OPINION OF THE COURT

TASHIMA, Circuit Judge.

Appellant Sadiq Calloway (“Calloway”) was convicted of possession of a detectable amount of heroin with intent to distribute, pursuant to 21 U.S.C. §§ 841(a)(1) & (b)(1)(C) (Count 1); using and carrying a firearm during and in relation to a drug trafficking crime, and possessing that gun in furtherance of the crime, pursuant to 18 U.S.C. § 924(c)(1)(A) (Count 2); and possessing a firearm and ammunition after having been convicted of a felony, pursuant to 18 U.S.C. § 922(g)(1) (Count 3). The conviction was based on a firearm and *133 drugs found on Calloway’s person during a May 22, 2008 traffic stop (the “May 22 stop”).

Calloway filed a pre-trial motion to suppress the evidence obtained during the May 22 traffic stop, which the District Court denied. After trial, Calloway moved for a new trial pursuant to Federal Rule of Criminal Procedure 38, contending that he was incompetent to stand trial and that he received ineffective assistance of counsel. He did not file a renewed suppression motion or otherwise raise the suppression issue after trial. The District Court denied the Rule 38 motion.

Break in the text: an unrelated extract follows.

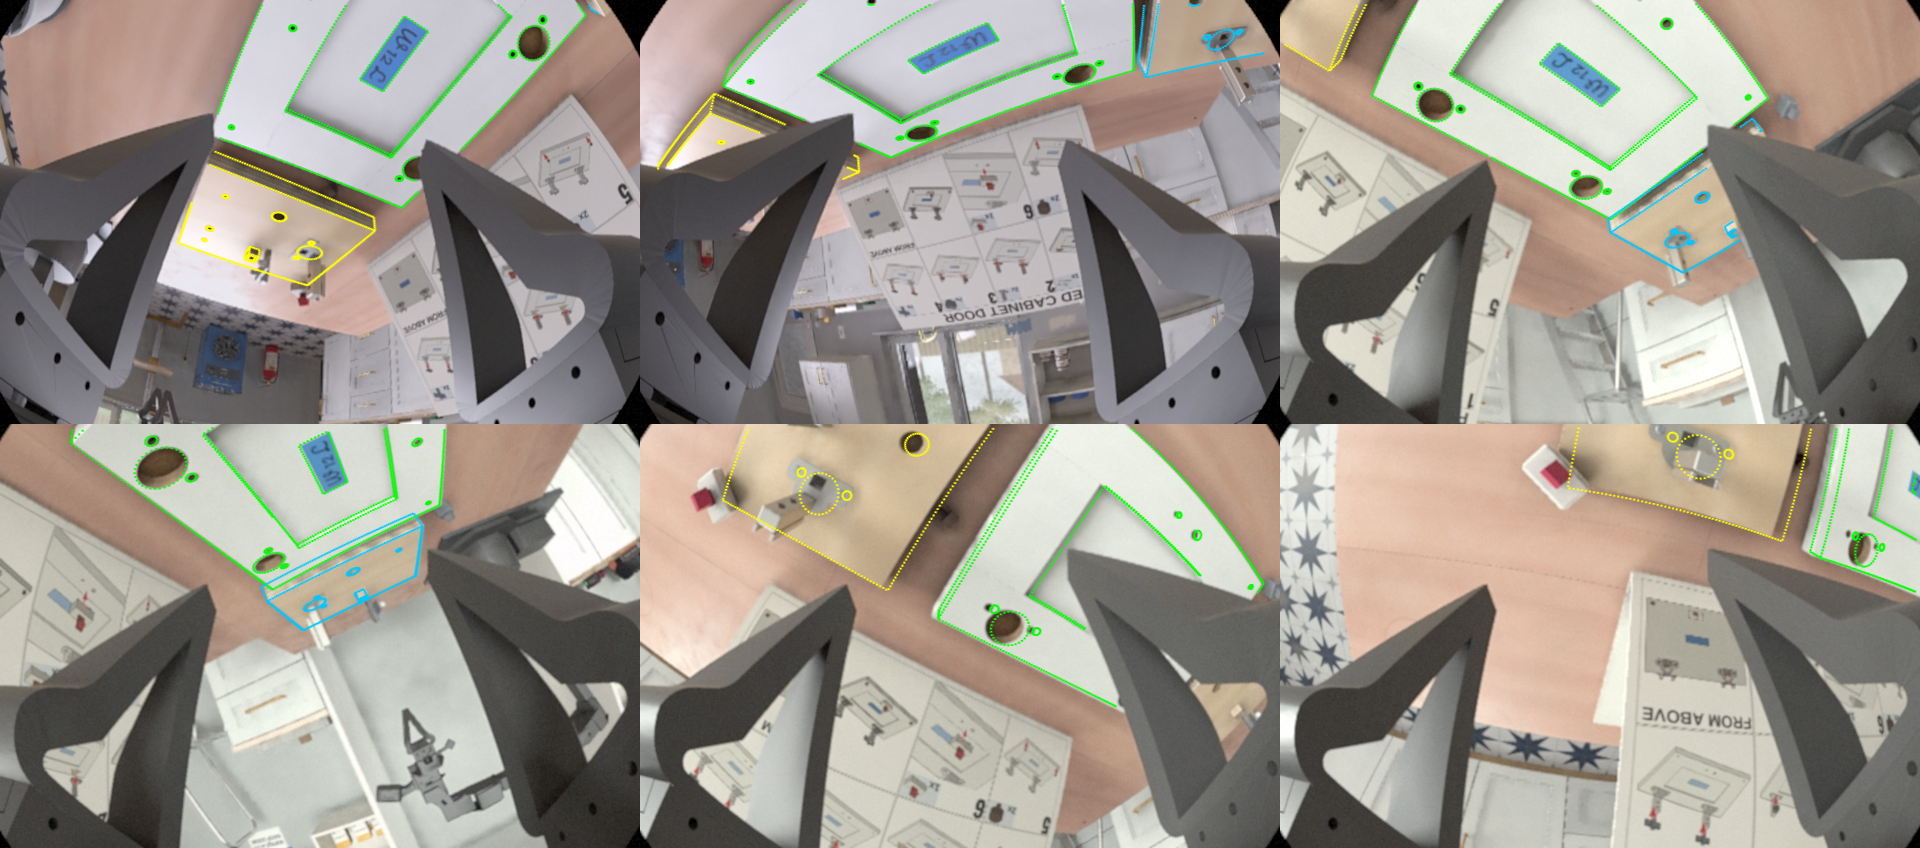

Calloway now appeals, asserting three arguments: (1) that this Court should order a new trial because he received ineffective assistance of counsel; (2) that his conviction on Count 2 must be vacated because the jury instructions on that count were flawed; and (3) that the District Court erred in denying his suppression motion. For the reasons set forth below, we will affirm the conviction and the orders of the District Court.

I.

Because we write principally for the parties, who are familiar with the factual context and legal history of this case, we will set forth only those facts that are necessary to our analysis.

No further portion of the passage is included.